2. The exercise apparatus as claimed in claim 1, wherein said motor control
means comprises a detecting means for detecting a position of said slide
seat relative to said rotary plate to determine accurately the resistance
to the rotation of said rotary plate and said flywheel unit, said
detecting means including a printed detector circuit secured on said slide
seat and a brush unit connected to said worm shaft unit, said brush unit
rotating with said worm shaft unit to contact different points on said
printed detector circuit to enable said printed detector circuit to
generate different electrical signals corresponding to the position of
said slide seat relative to said rotary plate.
3. The exercise apparatus as claimed in claim 1, wherein said mounting
means comprises a first limit plate disposed on said one side of said worm
section adjacent to said circular plate portion of said rotary plate and
formed with a plurality of forwardly extending guide rods, and a second
limit plate mounted on distal ends of said guide rods, said slide seat
being disposed between said first and second limit plates and being formed
with a plurality of throughholes which permit extension of a respective
one of said guide rods therethrough.
Description
BACKGROUND OF THE INVENTION
1. Field of the Invention
The invention relates to an exercise apparatus, more particularly to an
exercise apparatus with an improved magnet-type resistance generator.
2. Description of the Related Art
Exercise apparatuses with magnet-type resistance generators are known in
the art. FIGS. 1 and 2 illustrate a conventional exercise bicycle which
incorporates a magnet-type resistance generator. The resistance generator
includes a magnet unit (B) which pivots frontward and rearward and which
is disposed adjacent to a periphery of a flywheel (A) of the exercise
bicycle. When the magnet unit (B) pivots frontward, the periphery of the
flywheel (A) cuts into a magnetic field that is generated by the magnet
unit (B). Referring to FIG. 3, the magnet unit (B) utilizes several spaced
pairs of oppositely polarized permanent magnets (B1) to generate the
magnetic field.
A cantilever (C) is disposed on one side of the flywheel (A). A link
mechanism (D) mounts pivotally the magnet unit (B) on the cantilever (C).
The link mechanism (D) includes a pair of parallel cranks (D1). A shaft
sleeve (D2) is provided on each end of each crank (D1). Each shaft sleeve
(D2) is formed with an axial through hole (D3). A rocking arm (E)
interconnects the upper ends of the cranks (D1). The rocking arm (E) has a
rear side which is secured to a side wall of the magnet unit (B), and a
front side which is formed with a spaced pair of frontwardly extending
shafts (E1).

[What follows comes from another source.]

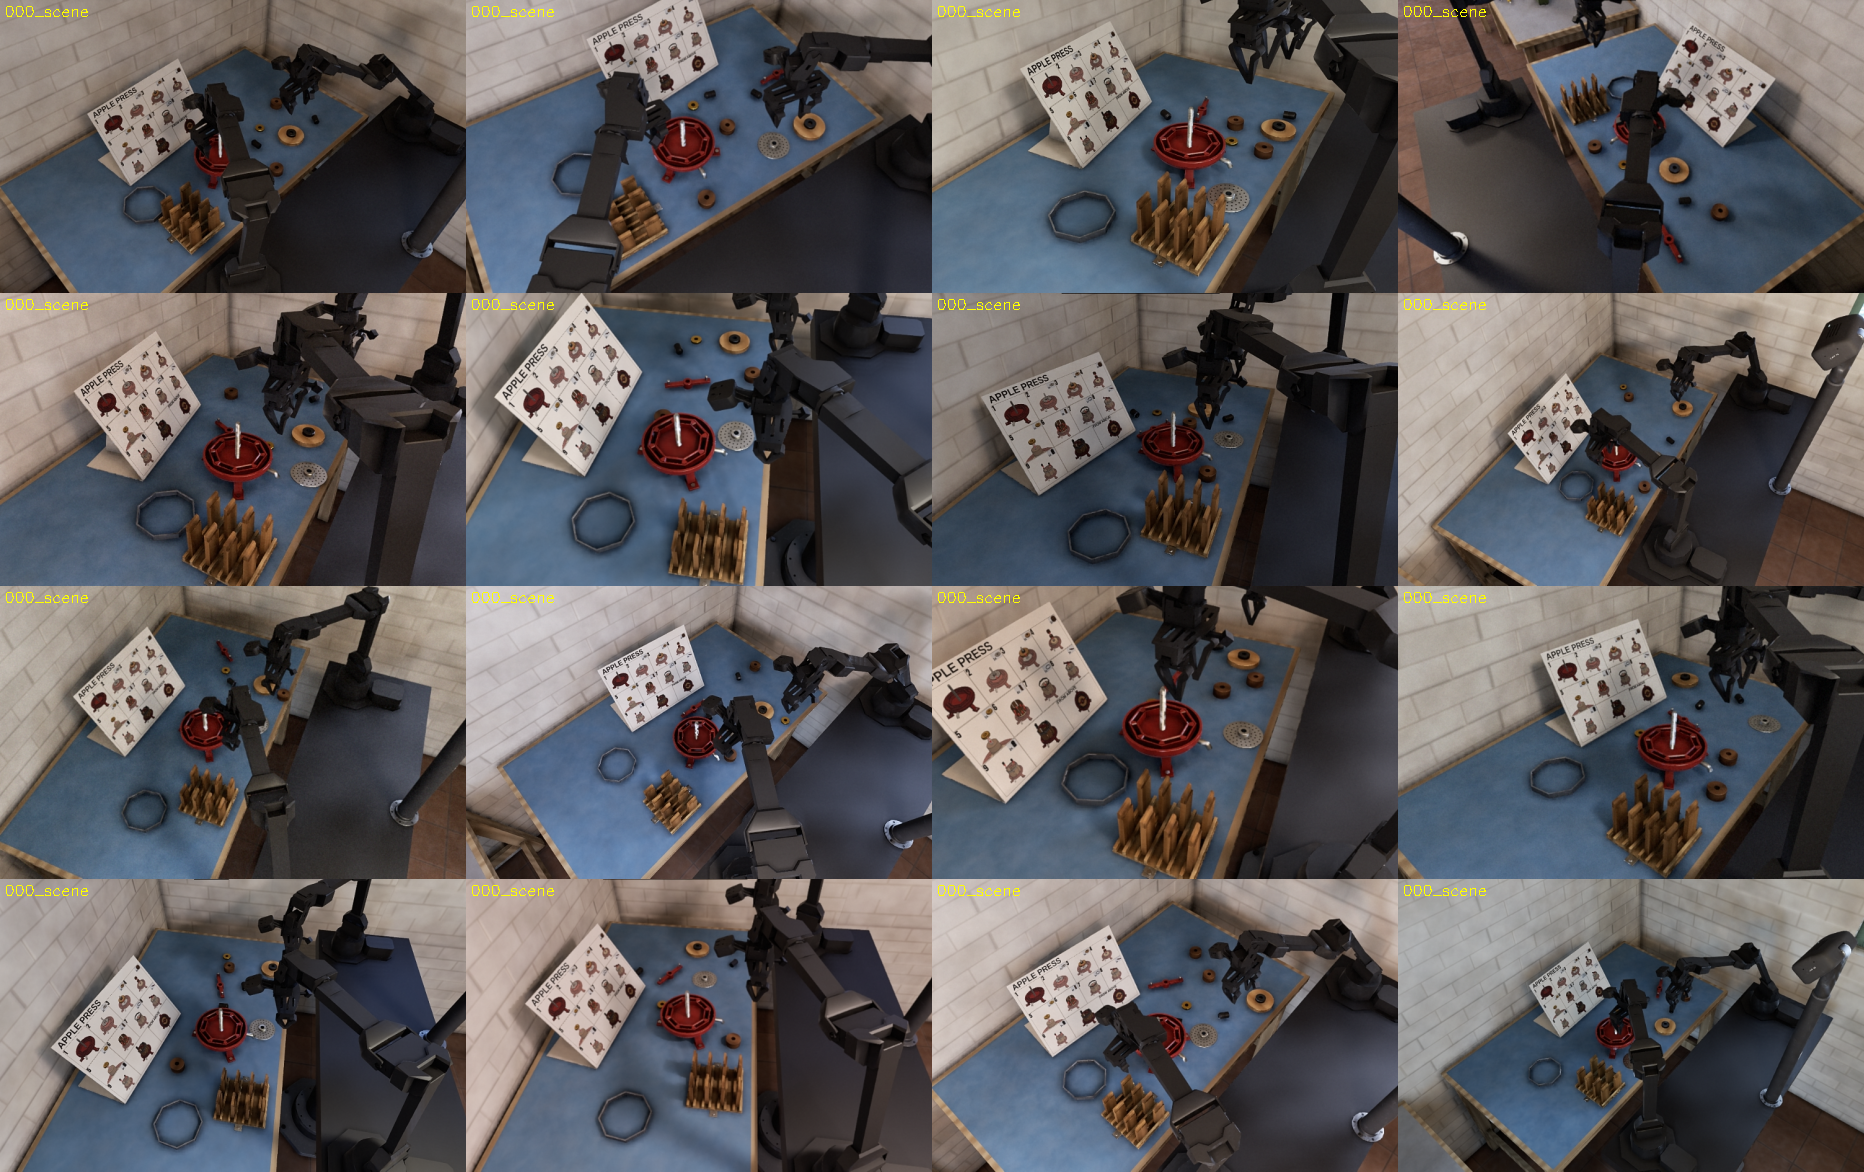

Each of the shafts (E1) extends into the shaft sleeve (D2) on
the upper end of the respective crank (D1). Nuts (D4) engage the distal
ends of the shafts (E1) so as to mount the cranks (D1) pivotally on the
rocking arm (E). The cantilever (C) has a front side which is formed with
a spaced pair of frontwardly extending shafts (C1). Each of the shafts
(C1) extends into the shaft sleeve (D2) on the lower end of the respective
crank (D1). Nuts (D4) engage the distal ends of the shafts (C1) so as to
mount the cranks (D1) pivotally on the cantilever (C). A push piece (D5)

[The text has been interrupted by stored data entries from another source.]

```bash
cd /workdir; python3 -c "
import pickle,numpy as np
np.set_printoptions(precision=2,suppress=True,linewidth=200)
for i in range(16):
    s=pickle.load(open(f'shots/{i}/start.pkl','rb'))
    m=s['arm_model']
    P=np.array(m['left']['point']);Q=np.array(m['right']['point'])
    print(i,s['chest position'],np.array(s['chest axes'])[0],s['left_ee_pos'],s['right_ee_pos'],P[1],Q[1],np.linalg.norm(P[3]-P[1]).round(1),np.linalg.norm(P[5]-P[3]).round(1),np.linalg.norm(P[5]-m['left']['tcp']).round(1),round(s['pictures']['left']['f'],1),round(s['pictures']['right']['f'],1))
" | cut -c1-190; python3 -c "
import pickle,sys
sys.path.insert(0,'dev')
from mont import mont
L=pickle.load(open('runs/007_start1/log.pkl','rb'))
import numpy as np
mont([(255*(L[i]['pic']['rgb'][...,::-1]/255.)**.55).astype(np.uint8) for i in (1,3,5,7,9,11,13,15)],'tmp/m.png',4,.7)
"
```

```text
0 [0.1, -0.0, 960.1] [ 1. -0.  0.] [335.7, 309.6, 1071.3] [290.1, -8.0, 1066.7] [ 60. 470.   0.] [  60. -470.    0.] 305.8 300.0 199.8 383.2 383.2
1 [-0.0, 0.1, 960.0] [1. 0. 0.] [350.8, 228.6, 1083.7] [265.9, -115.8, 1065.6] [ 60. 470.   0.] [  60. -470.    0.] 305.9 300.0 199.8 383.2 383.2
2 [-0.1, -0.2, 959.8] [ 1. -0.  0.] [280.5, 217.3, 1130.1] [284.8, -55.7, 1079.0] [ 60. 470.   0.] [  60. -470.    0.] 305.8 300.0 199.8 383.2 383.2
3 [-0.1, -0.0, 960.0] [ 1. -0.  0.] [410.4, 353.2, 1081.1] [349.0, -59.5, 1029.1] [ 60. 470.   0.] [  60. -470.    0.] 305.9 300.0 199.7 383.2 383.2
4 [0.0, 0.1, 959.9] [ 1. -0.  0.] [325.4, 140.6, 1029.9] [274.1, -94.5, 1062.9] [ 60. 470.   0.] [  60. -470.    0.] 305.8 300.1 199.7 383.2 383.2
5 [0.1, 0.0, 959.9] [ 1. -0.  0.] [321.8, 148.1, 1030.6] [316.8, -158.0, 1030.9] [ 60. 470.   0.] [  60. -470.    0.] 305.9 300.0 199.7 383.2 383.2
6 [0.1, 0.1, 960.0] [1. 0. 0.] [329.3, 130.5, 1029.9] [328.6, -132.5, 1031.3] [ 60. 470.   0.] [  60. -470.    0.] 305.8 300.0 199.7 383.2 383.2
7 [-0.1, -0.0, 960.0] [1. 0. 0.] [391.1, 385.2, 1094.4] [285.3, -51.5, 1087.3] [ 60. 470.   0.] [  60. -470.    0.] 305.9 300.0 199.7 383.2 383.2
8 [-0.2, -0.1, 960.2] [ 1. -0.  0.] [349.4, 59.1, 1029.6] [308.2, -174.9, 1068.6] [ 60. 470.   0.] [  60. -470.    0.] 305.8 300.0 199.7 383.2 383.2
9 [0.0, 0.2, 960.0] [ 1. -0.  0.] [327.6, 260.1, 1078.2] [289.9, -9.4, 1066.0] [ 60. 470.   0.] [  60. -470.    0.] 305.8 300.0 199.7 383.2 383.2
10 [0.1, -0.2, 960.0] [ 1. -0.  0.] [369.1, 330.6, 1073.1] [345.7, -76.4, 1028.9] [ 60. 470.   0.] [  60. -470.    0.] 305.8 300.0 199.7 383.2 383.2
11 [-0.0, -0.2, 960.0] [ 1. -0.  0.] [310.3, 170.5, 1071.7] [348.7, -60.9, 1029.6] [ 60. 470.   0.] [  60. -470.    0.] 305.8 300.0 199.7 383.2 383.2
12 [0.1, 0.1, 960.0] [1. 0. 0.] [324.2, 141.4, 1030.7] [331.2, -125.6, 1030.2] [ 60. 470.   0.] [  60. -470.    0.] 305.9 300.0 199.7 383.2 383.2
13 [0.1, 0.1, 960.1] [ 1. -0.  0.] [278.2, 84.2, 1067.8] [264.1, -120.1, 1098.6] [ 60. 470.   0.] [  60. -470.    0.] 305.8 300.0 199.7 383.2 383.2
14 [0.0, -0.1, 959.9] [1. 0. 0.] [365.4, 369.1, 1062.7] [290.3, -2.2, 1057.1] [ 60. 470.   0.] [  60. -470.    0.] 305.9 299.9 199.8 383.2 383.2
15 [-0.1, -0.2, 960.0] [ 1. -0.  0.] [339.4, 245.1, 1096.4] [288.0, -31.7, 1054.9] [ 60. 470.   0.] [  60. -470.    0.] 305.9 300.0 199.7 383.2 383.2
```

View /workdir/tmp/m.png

is secured on the upper end of one of the cranks (D1). The push piece (D5)
is formed with a vertically extending notch (D6). The distal end of a bent
pull shaft (F1) is received in the notch (D6) and is movable upwardly and
downwardly therein. The other end of the pull shaft (F1) is connected to a
slide piece (F2) of a bolt unit (F). The slide piece (F2) is mounted
threadedly on a guide bolt (F4) that is driven rotatably by a motor (F3).

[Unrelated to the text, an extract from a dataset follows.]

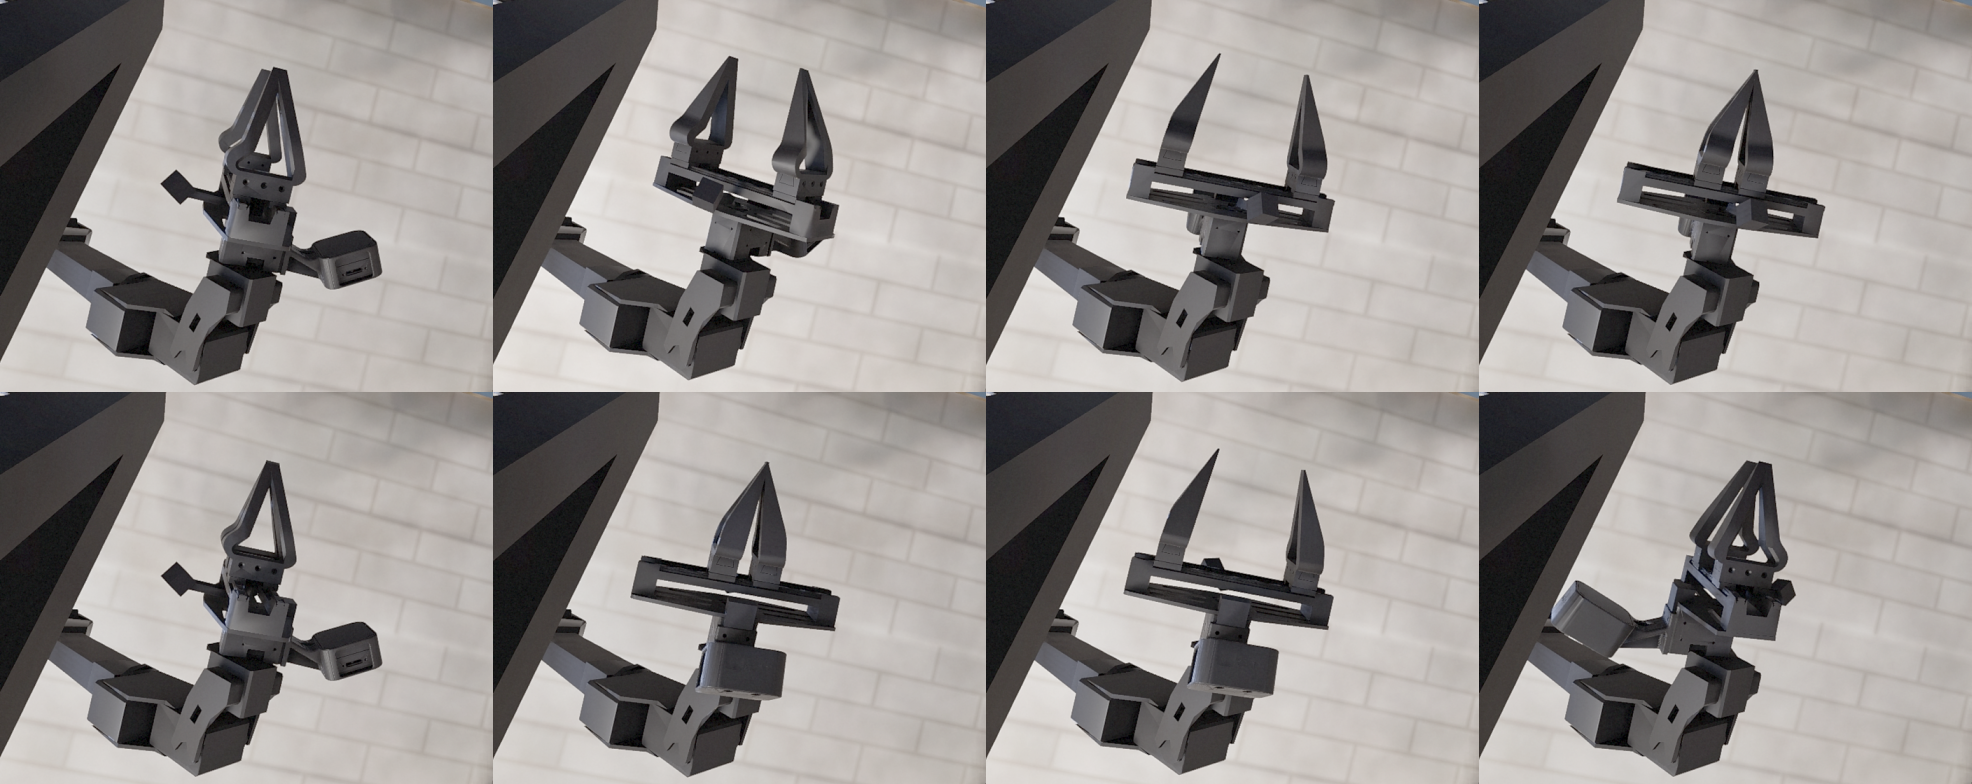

A gear (F5) is secured on a distal end of the guide bolt (F4). The gear
(F5) meshes with another gear (F51) which is driven rotatably by the motor
(F3). The upper end of the slide piece (F2) is formed with an upwardly
extending rod (F21). A slide potentiometer (F6) is disposed parallel to
the guide bolt (F4). The rod (F21) moves a slider (not shown) of the slide
potentiometer (F6) frontward and rearward. Referring to FIG. 4, the slide
potentiometer (F6) is connected electrically to a voltage sensor. The
voltage sensor includes a position sensor (G11) and a position control
(G12) and is connected electrically to a microcomputer (G2). The
microcomputer (G2) is connected to a motor control unit (G) which, in
turn, is connected to the motor (F3) so as to control the rotation of the
latter. Referring once more to FIGS. 1 to 4, an instrument control unit
(H) is operated so as to adjust the resistance that is to be provided by
the bicycle exerciser to the desired level. The microcomputer (G2), which
is disposed in the instrument control unit (H), commands the motor control
unit (G) to activate the motor (F3) and rotate the gears (F5, F51) in
order to rotate correspondingly the guide bolt (F4). The slide piece (F2)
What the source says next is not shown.